Als die ARD im vergangenen Jahr beschloss, die „Tagesthemen“ vorzuziehen und die Politmagazine zu kürzen, warf Ihnen der Programmdirektor des ZDF „Kampfprogrammierung“ vor. Gibt es Pläne seitens der ARD, ihr Sendeschema weiter zu verändern?

Das wird von Fall zu Fall entschieden. Eines ist aber klar: Ich suche nicht den Konflikt mit dem ZDF, indem wir bestimmte Themen oder Sendungen gegen das Zweite setzen. Es kann aber Situationen geben, in denen wir parallel berichten oder übertragen. Vor allem bei der politischen Berichterstattung hat sich gezeigt, dass, wenn die Öffentlich-Rechtlichen parallel übertragen, die ARD in der Regel bei den Zuschauerzahlen vorn liegt.

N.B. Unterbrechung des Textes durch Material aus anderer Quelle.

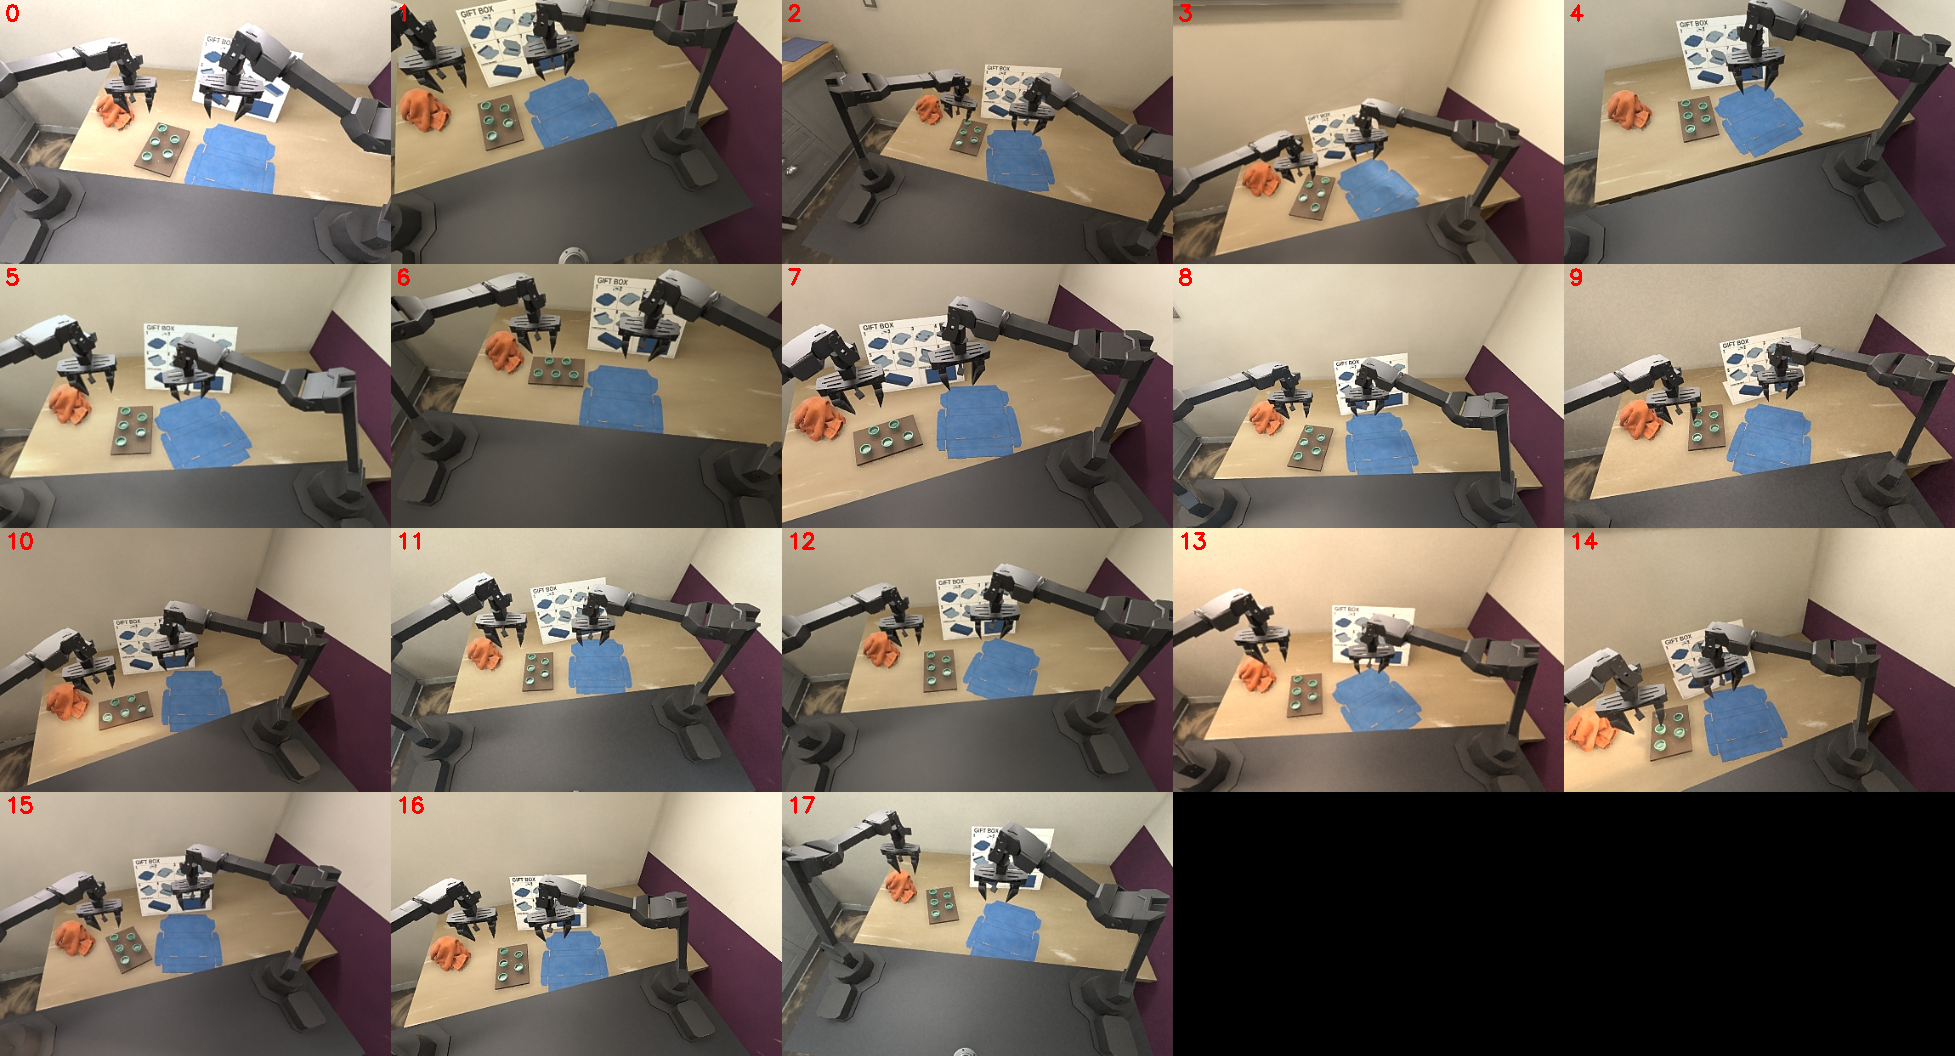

Im September steht ein weiterer wichtiger Personalwechsel bei der ARD an: Tom Buhrow übernimmt von Uli Wickert die Moderation der „Tagesthemen“. Was erwarten Sie von Buhrow?

Es gibt nichts in den kommenden Monaten, worauf ich mich so sehr freue wie auf den Antritt von Tom Buhrow. Er hat eine unglaublich schnelle Auffassungsgabe und kann sehr präzise formulieren, ohne gestelzt zu wirken. Bei ihm schwingt außerdem jenes Maß an Ironie mit, das innerhalb eines Nachrichtenmagazins noch zulässig ist. Im Duo mit Anne Will haben wir dann die stärkste Aufstellung bei der Moderation von Nachrichtensendungen. Das wird den „Tagesthemen“ bestimmt noch mal einen Schub geben.

Als Kommentator waren Sie selbst häufig in den „Tagesthemen“ vertreten. Werden Sie auch weiterhin kommentieren?

Ja, aber bestimmt nicht in der Intensität wie früher. Als Chefredakteur muss man einfach mehr Überblick haben und kann sich nicht auf einzelne Themen spezialisieren. Und bei den Kommentaren sollten doch vor allem die Spezialisten zum Zug kommen.

Eine schwierige Umstellung für einen wie Sie, der als detailverliebter Workaholic gilt?

In Maßen. Weil ich weiß, dass ich irgendwann wieder ins produzierende Gewerbe zurückwechseln werde – 13 Jahre, so lang wie mein Vorgänger von der Tann, werde ich den Job als Chefredakteur sicherlich nicht machen.